God knew at the pinnacle of creation there was a need for a being – one with a soul. This created being, God called man. He commanded man to subdue and have dominion of the earth. And in light of eternity, God also knew that a woman was essential for man. Another soul God fashioned with the purpose to serve alongside man as a companion. He formed a woman out of man’s flesh to become his helper, signifying that a relationship was meant to be a team effort (Genesis 2:18).
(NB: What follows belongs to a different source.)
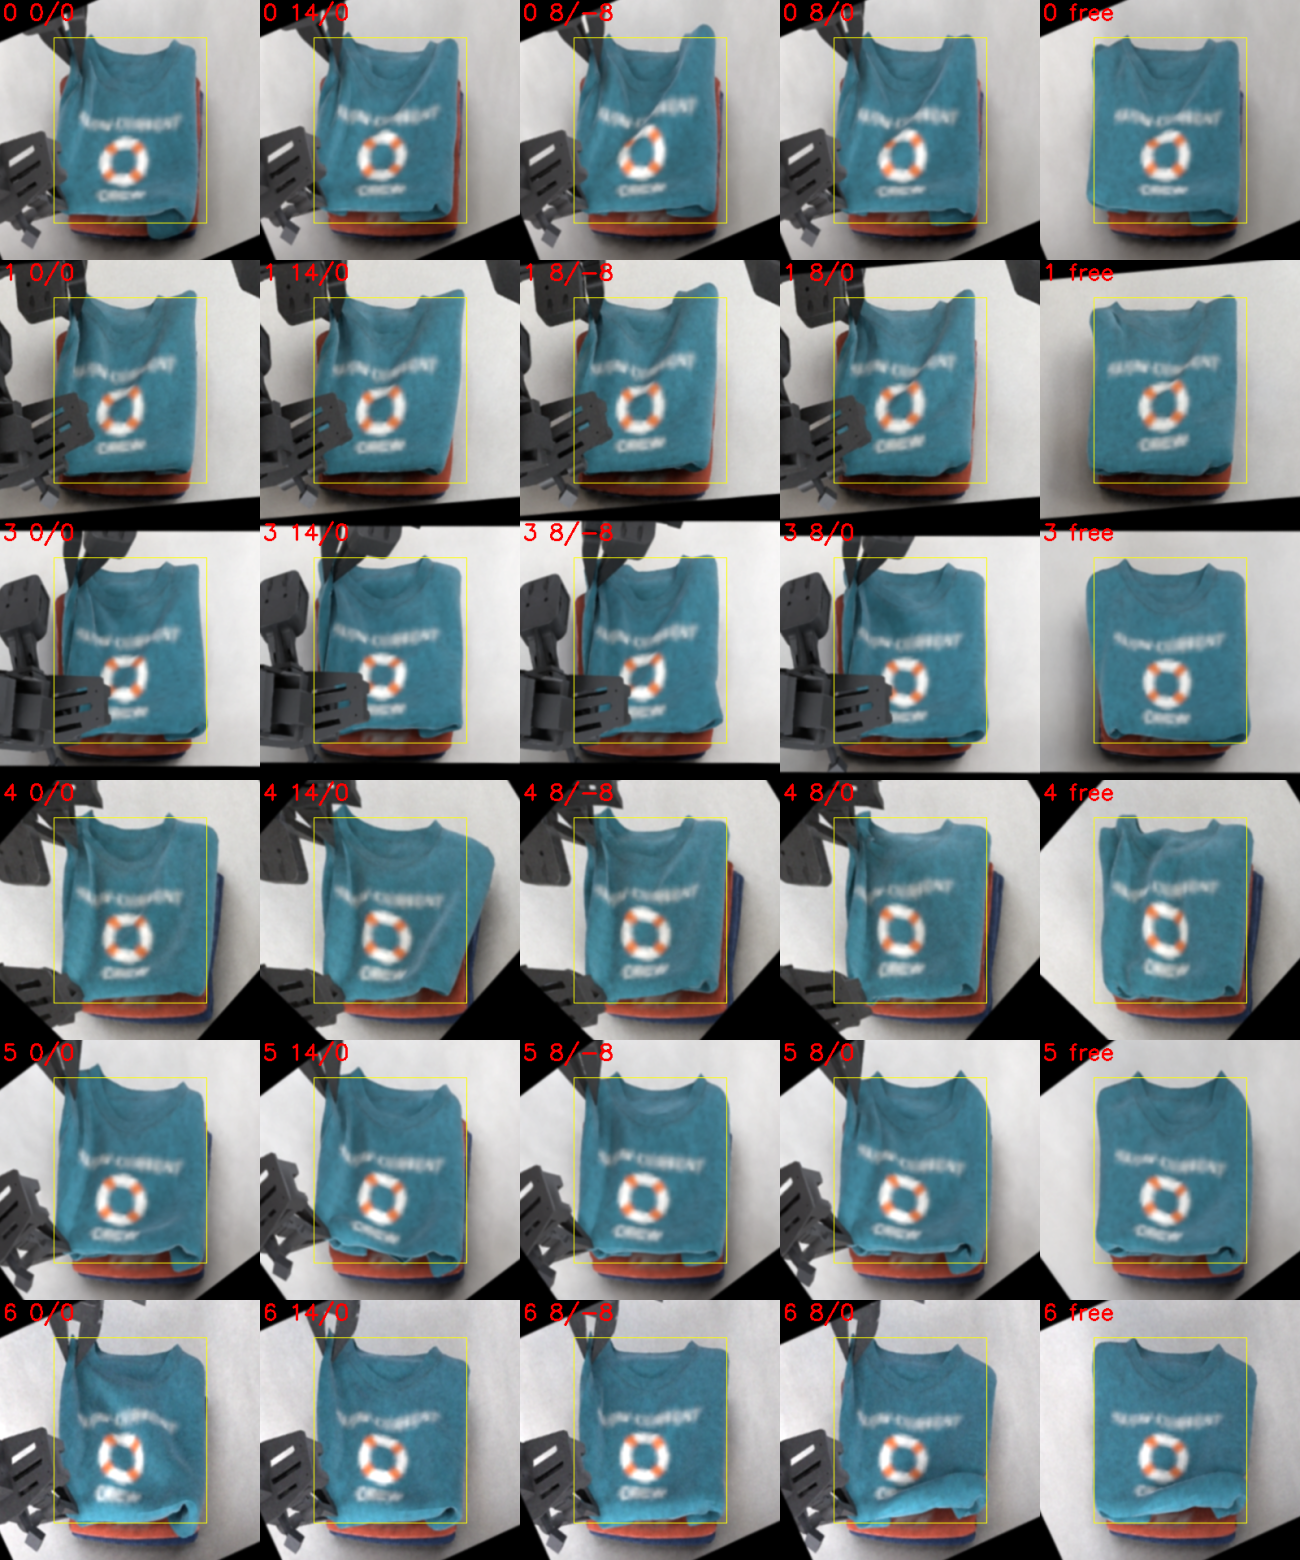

But most of the time, we often place pressure on our loved ones to maintain a consistent level of stability and meeting our needs, instead of focusing on a team effort to deepen our relationship. This expectation immediately follows the fantasies in our minds where we constructed “ideal man” or “ideal woman.” Without realizing it, we have created a box that our husband/wife/boyfriend/girlfriend has to fit into flawlessly. He/she has to like working out, be adventurous, love the Lord, be sensitive to others, surprise us with sweet dates/presents, show affection, like the same movies and music as us, and on and on the list goes until we have generated a fake person. In our minds, the qualities of a man or woman become toppings at an ice-cream bar. We pick and choose what we like, and never include anything we don’t prefer. We simply want a perfect human to love us in order to avoid our worlds being disrupted by compromise and the inevitable friction that comes with living alongside another sinful human.
THIS PERFECT MAN/WOMAN DOES NOT EXIST. It’s almost as if we want a version of our best self, but in the opposite gender. Do you know why we create this impossible checklist? Because we don’t want any tension. We want our way. This endless list of qualities leaves no room for us to seek sanctification in our own lives. We should strive to cultivate godly qualities for our own lives and evaluate the areas where we are weighed down by guilt and shame. You will never find contentment in your relationship if you only rely on the other person to focus on their walk with the Lord and constantly seek improvement, rather than seeing both of your unique roles in serving alongside each other.
There is a difference between setting standards and setting impossible standards – bear with me.
As a Christian, you should desire a spouse that follows Christ and strives to pursue Christ daily. This does not mean your spouse always has wisdom to impart in every situation, has reached their spiritual peak, and rarely says anything offensive. Rather, when you and your spouse admit to failures, there is an awareness of a continual dependency on the Lord. At any stage of life, the person you fall in love with will still not have it all together. But I can guarantee that if you are both following and trusting the Lord with your life, the Holy Spirit will mold each of you into the character of God and you will learn to love each other more completely and generously.
God knows who you are meant to be with, what you are meant to do, and where you will thrive. I truly believe He works in whimsical, out-of-nowhere ways to lead us to where we are meant to be. It is all about being pointed back to Christ, and if God accomplishes that through providing you a spouse, you can trust that person will sharpen you, encourage you, and challenge you to fully pursue Christ.
“Put on then, as God’s chosen ones, holy and beloved, compassionate hearts, kindness, humility, meekness, and patience, bearing with one another and, if one has a complaint against another, forgiving each other, as the Lord has forgiven you, so you also must forgive. And above all these put on love, which binds everything together in perfect harmony.”